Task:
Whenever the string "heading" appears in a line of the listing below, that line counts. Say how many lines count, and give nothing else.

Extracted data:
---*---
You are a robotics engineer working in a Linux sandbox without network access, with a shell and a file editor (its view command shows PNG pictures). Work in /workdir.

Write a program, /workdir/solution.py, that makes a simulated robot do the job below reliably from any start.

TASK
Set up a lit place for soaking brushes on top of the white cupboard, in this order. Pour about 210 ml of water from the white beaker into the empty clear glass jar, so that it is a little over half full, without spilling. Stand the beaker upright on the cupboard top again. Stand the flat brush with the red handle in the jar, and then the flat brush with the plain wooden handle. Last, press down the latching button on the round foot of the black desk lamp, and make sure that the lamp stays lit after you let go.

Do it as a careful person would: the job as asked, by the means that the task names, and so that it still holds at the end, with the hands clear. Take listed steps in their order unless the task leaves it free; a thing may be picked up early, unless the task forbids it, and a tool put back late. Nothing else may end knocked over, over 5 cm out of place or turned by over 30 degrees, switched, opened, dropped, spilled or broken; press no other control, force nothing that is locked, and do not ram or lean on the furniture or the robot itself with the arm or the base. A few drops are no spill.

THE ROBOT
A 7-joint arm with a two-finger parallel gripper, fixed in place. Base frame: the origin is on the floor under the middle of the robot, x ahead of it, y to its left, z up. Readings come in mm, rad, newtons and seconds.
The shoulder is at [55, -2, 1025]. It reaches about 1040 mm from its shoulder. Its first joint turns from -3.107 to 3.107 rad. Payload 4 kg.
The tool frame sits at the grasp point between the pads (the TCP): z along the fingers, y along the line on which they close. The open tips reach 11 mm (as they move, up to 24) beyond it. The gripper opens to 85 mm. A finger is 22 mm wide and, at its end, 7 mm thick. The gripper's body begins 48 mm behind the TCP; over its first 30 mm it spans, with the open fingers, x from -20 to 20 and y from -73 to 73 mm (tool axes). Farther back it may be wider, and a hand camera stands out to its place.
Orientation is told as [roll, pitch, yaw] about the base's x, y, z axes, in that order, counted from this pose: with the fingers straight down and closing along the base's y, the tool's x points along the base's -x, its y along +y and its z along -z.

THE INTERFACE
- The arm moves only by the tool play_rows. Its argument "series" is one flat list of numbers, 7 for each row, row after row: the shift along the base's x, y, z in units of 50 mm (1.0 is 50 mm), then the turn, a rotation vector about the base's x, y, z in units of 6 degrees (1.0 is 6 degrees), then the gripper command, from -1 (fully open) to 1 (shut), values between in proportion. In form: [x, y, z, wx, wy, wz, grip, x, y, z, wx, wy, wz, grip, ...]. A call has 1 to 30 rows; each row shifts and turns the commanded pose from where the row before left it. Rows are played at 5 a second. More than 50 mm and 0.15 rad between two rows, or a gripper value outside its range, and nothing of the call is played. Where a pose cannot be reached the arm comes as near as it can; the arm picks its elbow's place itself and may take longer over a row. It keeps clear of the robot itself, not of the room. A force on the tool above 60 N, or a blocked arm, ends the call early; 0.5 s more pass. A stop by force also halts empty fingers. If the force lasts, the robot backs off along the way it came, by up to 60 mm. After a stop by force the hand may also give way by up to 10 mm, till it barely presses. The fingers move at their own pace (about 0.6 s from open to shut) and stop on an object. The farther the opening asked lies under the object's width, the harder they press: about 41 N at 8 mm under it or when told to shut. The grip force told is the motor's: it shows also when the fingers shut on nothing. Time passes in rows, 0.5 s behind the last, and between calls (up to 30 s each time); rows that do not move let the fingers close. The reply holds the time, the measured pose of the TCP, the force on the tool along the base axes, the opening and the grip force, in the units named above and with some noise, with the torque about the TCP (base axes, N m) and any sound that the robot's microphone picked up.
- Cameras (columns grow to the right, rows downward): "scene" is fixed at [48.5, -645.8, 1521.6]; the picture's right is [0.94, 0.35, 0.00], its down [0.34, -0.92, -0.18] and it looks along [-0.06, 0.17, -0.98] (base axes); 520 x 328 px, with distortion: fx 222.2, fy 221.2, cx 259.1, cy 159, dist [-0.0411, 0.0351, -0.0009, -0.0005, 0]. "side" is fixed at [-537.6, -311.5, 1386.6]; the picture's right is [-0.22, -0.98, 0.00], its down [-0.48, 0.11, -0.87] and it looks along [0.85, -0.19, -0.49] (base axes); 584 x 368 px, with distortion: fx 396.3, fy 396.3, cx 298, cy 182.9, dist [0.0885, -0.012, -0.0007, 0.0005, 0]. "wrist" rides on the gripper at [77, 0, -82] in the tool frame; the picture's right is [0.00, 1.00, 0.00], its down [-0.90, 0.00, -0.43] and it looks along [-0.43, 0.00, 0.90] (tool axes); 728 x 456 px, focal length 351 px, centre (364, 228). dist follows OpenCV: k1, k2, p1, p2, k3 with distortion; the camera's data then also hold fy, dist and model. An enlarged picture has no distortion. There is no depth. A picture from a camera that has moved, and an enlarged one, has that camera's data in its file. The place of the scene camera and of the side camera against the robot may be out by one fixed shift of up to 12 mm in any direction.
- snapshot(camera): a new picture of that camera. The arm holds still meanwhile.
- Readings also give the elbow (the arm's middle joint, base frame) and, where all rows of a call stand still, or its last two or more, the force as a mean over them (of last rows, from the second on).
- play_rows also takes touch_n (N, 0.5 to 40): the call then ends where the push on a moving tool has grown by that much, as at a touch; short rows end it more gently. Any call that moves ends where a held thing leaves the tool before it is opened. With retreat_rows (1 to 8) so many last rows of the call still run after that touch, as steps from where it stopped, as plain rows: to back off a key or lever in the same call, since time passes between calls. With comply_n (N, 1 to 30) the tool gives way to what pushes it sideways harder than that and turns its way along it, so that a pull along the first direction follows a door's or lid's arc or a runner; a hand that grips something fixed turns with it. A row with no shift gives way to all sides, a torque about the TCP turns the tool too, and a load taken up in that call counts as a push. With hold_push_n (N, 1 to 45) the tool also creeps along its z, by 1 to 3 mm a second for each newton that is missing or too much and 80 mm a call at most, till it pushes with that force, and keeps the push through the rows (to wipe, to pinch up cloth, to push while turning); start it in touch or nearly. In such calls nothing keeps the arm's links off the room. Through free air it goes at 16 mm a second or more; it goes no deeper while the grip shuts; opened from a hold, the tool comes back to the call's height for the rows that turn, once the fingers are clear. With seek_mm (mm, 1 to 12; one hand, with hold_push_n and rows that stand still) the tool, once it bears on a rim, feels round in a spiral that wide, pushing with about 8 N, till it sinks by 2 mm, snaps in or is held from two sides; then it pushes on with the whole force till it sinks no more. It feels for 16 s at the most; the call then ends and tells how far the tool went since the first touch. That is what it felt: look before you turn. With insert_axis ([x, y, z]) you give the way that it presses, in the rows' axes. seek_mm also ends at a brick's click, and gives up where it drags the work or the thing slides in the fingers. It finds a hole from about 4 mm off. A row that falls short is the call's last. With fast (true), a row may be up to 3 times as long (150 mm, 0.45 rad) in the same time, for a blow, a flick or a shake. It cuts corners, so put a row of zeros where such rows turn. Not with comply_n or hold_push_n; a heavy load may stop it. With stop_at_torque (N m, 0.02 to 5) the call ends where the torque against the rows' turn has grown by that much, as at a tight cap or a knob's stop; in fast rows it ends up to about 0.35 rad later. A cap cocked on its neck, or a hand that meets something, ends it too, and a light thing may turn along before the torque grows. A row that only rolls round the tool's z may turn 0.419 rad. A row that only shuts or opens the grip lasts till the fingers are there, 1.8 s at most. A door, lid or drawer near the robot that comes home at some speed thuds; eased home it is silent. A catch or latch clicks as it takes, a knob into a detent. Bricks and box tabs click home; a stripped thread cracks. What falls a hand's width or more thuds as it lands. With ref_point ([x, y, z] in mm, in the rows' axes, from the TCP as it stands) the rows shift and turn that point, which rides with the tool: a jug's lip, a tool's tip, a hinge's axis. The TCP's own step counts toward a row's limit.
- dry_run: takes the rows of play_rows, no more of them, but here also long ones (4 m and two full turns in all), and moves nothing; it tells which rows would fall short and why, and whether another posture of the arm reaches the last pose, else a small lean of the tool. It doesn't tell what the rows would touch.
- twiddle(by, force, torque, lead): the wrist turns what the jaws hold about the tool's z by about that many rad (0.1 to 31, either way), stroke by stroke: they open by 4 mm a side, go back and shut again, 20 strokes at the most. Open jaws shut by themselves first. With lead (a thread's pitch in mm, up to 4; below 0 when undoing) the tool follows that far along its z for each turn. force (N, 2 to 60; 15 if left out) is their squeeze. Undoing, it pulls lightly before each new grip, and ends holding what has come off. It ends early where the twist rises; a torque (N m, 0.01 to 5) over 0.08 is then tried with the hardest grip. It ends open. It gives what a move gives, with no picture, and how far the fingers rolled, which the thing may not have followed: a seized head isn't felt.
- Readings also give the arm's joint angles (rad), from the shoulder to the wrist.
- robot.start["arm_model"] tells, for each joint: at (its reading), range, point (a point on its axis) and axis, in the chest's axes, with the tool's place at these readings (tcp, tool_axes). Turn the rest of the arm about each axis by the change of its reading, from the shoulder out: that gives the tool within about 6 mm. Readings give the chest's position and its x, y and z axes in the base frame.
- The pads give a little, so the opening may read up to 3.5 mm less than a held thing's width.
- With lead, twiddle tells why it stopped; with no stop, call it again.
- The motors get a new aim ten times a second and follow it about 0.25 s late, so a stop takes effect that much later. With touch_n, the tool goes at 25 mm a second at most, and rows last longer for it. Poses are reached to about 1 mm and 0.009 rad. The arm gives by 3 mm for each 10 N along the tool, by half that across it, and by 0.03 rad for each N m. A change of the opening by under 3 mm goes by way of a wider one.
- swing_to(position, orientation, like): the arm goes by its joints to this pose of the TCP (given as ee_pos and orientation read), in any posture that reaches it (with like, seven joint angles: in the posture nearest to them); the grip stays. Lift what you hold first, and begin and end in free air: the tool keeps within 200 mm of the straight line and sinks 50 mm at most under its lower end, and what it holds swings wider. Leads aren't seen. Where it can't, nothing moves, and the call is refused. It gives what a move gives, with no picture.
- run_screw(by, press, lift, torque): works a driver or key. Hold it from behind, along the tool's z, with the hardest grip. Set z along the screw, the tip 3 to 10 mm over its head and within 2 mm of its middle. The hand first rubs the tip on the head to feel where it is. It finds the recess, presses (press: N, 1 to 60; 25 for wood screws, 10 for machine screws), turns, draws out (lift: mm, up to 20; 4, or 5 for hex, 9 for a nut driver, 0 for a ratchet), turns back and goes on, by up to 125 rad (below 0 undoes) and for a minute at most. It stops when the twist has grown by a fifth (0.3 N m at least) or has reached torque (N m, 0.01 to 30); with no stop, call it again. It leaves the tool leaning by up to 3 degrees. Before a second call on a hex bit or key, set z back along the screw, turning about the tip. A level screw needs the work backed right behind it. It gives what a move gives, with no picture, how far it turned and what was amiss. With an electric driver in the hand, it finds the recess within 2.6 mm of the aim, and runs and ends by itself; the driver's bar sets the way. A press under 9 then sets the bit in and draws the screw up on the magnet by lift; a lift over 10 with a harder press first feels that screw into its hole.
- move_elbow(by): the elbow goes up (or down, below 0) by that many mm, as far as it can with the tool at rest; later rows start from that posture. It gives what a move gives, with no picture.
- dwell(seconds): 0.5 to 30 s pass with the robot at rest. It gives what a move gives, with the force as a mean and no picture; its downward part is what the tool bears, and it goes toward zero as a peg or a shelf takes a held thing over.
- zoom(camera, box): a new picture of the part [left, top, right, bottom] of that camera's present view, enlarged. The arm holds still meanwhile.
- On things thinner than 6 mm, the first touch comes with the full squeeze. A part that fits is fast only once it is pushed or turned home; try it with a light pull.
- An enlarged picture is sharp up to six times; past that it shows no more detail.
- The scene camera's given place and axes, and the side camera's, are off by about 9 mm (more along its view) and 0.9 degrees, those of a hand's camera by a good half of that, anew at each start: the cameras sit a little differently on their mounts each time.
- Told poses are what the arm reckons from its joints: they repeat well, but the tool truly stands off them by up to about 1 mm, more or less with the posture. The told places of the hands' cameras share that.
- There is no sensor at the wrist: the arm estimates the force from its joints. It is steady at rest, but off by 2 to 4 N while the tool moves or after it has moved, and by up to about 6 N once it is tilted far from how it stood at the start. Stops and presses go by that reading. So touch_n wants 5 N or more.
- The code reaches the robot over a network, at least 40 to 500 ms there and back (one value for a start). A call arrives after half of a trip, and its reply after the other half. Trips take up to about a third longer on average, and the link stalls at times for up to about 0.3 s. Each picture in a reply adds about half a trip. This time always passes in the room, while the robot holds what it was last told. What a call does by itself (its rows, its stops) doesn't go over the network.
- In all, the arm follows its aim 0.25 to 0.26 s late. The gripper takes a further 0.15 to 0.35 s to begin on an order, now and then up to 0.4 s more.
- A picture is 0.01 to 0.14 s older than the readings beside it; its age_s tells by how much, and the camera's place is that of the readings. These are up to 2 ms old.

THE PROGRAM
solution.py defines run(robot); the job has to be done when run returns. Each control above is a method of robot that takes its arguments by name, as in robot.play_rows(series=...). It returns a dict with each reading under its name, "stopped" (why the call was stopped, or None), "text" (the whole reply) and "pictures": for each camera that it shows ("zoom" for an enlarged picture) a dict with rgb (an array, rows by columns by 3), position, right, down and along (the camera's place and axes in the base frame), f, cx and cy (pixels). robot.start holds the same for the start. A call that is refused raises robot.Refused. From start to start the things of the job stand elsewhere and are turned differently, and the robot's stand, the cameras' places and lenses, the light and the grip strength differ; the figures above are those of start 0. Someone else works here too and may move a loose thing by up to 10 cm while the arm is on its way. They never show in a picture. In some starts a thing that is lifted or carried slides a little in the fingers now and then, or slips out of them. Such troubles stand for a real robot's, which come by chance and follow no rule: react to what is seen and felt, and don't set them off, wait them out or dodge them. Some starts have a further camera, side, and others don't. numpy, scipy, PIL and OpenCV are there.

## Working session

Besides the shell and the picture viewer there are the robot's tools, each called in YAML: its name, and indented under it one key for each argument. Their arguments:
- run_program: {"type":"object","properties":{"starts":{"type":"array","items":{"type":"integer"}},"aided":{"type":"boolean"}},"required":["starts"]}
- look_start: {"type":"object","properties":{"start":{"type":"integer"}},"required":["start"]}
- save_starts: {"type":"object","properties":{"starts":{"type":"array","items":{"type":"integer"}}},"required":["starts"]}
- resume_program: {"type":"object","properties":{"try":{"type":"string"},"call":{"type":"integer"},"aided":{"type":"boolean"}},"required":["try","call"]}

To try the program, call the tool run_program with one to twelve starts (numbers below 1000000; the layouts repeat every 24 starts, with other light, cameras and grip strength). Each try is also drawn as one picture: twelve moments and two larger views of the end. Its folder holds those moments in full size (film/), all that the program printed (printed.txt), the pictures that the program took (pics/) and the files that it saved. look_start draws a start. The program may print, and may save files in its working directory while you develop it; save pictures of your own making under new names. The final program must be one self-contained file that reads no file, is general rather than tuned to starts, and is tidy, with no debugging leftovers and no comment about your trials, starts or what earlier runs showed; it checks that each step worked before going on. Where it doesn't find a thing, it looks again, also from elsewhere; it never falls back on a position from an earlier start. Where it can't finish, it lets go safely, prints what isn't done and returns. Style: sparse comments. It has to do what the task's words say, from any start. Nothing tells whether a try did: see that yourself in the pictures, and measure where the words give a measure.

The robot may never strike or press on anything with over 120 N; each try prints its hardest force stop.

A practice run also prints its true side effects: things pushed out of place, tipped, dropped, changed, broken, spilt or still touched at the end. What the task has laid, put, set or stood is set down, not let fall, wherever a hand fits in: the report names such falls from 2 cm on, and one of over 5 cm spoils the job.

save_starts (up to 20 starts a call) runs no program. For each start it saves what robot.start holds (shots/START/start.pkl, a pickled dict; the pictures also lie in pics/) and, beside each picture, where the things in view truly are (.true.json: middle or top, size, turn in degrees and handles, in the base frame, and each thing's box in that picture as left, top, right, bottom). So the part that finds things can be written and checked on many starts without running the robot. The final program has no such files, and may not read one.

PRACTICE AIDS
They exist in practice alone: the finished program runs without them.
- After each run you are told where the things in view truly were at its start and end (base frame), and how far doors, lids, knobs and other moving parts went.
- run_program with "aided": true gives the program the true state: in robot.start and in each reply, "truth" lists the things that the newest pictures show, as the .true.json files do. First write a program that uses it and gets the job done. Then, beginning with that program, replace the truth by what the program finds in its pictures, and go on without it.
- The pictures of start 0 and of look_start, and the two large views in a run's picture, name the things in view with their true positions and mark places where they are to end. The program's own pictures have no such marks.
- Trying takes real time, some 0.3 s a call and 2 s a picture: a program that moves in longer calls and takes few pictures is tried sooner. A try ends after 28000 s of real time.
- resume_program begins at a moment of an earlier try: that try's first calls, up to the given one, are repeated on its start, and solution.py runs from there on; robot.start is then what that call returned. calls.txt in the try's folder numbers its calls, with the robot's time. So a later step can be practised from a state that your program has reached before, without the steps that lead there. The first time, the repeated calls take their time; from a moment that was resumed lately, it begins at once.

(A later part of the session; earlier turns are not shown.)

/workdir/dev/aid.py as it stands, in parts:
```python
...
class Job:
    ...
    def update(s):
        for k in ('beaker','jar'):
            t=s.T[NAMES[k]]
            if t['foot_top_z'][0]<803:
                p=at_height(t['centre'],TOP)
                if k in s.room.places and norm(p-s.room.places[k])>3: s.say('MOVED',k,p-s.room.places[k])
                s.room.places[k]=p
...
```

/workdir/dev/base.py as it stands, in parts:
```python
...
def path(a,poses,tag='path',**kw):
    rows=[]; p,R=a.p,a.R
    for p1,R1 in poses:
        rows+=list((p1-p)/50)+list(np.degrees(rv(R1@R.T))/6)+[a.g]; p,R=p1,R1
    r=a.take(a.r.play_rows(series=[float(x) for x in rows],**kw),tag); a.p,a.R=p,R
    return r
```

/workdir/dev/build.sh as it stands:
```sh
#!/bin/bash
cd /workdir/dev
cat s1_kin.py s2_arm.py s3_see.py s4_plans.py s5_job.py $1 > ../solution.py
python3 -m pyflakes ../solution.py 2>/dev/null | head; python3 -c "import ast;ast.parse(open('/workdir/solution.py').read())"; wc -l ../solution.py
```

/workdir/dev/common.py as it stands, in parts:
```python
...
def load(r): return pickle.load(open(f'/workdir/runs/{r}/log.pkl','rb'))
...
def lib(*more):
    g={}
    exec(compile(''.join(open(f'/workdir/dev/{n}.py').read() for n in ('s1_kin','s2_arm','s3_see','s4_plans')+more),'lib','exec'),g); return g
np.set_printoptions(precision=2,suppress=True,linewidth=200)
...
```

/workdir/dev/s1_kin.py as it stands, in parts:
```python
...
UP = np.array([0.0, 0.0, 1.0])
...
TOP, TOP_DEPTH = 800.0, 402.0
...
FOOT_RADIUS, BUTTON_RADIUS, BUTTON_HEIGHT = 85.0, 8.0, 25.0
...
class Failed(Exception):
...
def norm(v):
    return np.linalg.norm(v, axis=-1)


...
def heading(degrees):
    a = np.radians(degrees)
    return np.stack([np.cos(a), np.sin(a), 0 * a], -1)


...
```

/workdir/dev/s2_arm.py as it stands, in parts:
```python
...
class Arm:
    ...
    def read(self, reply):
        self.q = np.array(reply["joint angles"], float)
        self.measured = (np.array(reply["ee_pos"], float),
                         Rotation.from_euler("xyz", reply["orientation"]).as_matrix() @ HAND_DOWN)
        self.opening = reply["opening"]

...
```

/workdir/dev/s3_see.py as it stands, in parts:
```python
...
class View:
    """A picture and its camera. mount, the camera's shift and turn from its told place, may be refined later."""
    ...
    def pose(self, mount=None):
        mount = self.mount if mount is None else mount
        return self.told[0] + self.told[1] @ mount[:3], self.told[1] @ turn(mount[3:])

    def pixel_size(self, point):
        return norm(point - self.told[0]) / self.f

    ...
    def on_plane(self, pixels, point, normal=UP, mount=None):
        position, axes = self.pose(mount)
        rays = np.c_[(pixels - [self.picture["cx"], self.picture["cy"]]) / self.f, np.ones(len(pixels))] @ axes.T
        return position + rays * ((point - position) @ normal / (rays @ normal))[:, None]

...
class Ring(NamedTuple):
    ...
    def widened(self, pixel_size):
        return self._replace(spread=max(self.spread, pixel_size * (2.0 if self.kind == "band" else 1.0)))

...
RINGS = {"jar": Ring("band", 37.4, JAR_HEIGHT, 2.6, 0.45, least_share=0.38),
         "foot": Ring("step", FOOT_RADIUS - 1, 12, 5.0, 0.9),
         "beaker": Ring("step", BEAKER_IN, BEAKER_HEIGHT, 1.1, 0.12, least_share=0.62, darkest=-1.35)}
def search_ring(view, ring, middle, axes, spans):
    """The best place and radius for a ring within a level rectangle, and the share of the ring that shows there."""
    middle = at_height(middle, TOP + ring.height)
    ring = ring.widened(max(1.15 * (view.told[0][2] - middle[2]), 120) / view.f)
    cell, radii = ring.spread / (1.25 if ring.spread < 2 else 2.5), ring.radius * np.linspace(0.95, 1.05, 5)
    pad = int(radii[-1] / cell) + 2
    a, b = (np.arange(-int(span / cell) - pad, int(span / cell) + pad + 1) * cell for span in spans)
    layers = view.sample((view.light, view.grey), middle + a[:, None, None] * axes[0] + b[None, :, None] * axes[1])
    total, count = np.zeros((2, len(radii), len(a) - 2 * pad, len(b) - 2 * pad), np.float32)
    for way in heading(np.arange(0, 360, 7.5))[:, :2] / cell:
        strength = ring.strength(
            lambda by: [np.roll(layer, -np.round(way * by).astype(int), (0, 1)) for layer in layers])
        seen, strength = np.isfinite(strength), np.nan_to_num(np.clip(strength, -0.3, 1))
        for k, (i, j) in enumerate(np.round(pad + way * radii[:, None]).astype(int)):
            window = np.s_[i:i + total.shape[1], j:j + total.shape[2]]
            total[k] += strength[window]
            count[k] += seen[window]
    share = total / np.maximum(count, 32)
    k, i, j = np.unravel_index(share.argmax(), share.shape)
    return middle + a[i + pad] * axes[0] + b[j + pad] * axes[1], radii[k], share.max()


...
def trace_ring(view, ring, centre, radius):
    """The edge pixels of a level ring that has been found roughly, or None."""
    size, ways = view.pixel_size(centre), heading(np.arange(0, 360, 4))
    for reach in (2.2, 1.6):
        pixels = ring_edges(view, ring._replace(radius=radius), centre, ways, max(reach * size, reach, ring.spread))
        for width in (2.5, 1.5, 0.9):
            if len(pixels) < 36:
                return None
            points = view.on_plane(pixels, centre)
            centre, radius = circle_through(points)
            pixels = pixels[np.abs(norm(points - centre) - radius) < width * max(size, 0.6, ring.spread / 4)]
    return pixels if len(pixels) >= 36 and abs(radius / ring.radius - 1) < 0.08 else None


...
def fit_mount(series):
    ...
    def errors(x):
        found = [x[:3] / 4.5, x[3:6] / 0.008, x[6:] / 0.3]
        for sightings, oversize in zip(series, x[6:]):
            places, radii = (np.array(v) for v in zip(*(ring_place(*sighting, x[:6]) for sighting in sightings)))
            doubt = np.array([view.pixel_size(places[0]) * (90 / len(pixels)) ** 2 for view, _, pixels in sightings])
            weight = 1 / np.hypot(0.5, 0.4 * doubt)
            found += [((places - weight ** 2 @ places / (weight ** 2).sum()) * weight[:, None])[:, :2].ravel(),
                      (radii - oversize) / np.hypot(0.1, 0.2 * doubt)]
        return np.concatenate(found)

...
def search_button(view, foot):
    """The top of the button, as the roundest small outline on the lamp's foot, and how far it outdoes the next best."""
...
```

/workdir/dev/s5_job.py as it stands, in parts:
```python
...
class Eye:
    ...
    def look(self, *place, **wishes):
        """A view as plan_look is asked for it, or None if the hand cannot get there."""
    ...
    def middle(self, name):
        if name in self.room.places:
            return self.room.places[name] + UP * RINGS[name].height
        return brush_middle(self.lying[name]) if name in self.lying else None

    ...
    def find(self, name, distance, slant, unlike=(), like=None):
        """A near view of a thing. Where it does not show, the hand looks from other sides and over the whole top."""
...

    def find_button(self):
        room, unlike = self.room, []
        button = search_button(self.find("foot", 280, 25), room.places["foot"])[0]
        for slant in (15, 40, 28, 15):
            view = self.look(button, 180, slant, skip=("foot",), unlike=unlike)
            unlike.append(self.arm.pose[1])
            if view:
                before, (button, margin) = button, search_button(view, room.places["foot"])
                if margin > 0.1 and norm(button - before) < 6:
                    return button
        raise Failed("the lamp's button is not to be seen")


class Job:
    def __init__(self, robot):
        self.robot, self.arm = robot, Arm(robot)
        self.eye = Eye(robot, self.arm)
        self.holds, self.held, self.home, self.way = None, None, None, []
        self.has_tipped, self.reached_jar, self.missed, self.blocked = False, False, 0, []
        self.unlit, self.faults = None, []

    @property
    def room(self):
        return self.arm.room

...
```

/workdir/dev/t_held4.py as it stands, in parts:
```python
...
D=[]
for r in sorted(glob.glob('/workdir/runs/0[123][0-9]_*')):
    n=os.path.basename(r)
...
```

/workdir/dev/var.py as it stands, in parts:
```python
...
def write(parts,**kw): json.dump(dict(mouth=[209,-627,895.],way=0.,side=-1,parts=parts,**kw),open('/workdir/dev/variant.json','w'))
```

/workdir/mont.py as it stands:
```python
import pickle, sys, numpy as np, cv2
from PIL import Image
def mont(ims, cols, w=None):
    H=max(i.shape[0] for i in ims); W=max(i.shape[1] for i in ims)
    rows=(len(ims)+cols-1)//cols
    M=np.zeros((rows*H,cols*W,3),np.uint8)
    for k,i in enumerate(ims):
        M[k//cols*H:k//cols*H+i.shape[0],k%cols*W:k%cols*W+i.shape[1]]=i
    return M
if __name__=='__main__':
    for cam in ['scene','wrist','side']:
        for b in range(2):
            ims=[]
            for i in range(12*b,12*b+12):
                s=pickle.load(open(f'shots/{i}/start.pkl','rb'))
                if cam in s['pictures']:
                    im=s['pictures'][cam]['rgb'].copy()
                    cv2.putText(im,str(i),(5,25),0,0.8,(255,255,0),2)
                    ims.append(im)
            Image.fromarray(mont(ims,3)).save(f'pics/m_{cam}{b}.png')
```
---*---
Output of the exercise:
3